Selasa, 05 Februari 2013

FW: Hukum Asuransi Menurut Islam

Please visit BDI Website http://vico-bdi.vico.co.id/

Pengurus BDI berupaya menghindari peredaran email-email yang dianggap dapat menimbulkan polemik antara anggota BDI

 

 

 

From: Yoga Aditama
Sent: Monday, February 04, 2013 9:40 AM
To: BDI
Subject: FW: Hukum Asuransi Menurut Islam

 

Hukum Asuransi Menurut Islam

Written by Tim Pojok Syariah.In

 

 

Pada dasarnya yang mendasari hokum asuransi syariah adalah permasalahan AKAD, TAKAFUL dan TABARRU.

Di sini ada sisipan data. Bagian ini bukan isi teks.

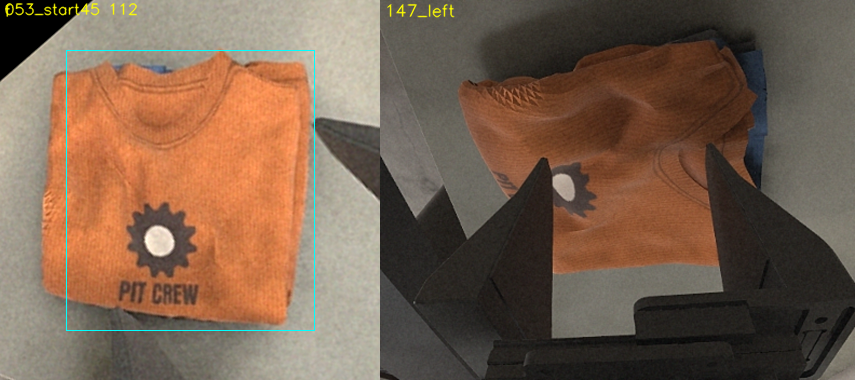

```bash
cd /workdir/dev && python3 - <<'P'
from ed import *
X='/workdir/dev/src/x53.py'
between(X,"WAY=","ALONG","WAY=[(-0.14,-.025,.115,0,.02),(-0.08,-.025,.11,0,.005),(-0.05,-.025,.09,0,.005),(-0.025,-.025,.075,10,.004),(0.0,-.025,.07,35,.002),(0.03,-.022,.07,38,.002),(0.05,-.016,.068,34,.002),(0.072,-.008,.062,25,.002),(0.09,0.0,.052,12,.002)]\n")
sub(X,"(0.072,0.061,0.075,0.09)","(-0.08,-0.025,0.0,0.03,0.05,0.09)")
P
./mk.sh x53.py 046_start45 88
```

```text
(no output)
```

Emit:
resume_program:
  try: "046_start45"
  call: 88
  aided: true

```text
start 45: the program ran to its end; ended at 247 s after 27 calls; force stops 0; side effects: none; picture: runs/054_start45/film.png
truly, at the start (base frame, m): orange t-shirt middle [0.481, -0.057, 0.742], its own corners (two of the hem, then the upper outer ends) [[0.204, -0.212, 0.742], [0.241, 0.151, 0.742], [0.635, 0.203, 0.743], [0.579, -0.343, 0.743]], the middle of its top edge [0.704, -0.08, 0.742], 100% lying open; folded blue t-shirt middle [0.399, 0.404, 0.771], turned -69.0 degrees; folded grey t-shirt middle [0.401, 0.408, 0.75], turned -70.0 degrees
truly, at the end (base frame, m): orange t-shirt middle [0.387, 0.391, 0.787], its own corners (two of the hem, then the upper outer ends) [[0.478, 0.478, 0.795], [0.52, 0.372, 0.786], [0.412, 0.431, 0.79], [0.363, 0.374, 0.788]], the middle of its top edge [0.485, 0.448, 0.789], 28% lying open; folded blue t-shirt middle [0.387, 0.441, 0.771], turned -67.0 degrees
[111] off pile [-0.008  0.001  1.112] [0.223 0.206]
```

Akad dalam bahasa Arab berarti pengikatan antara ujung-ujung sesuatu. Ikatan disini tidak dibedakan apakah berbentuk fisik atau kiasan. Sedangkan menurut pengertian istilah, akad berarti ikatan antara ijab dan qobul yang diselenggarakan menurut ketentuan syariah, dimana terjadi konsekuensi hukum atas sesuatu yang karenanya akad diselenggarakan. Dalam muammalah, kejelasan bentuk akad sangat menentukan apakah transaksi yang dilakukan sudah sah atau tidak menurut kaidah syar’i. Demikian pula dalam berasuransi, ketidakjelasan bentuk akad akan berpotensi menimbulkan permasalahan dari sisi legalitas hokum Islam. Jika kita tengok fatwa DSN (Dewan Syariah Nasional) tentang pedoman asuransi syariah, maka pernyataan “akad yang sesuai syariah” dapat dijabarkan sebagai akad atau perikatan yang terbebas dari unsur gharar (ketidakjelasan), maisir (judi), ribazulmu (penganiayaan), riswah (suap), barang haram, dan maksiat. (bunga)

 

Nawawi Rambe dalam “Fiqh Islam” (1994) menjelaskan bahwa muammalah mencakup kegiatan transaksi jual beli, hutang piutang, gadai, jaminan, pinjam meminjam (‘ariyah), riba, bank, sewa menyewa (ijarah), syarikat, upah, wakaf, hibah, hadiah, sogok, barang temuan (luqatah) dan beberapa masalah lain yang berkaitan dengan bidang ekonomi. Karena asuransi pada mulanya tidak dikenal dalam literatur Islam maka oleh jumhur ulama di-qiyaskan sebagai praktek jual beli. Dengan demikian, sah tidaknya transaksi asuransi dari kacamata syariah ditentukan oleh terpenuhi atau tidaknya rukun jual beli, yaitu :

1.      Adanya subyek yang melakukan jual beli (aaqid), yaitu penjual dan pembeli, dengan syarat berakal, akil baligh, dan tanpa paksaan. Firman Allah, “Hai orang-orang yang beriman, janganlah kamu saling memakan harta sesamamu dengan cara yang bathil kecuali melalui perniagaan atas dasar suka sama suka.” (QS. An-Nisaa : 29).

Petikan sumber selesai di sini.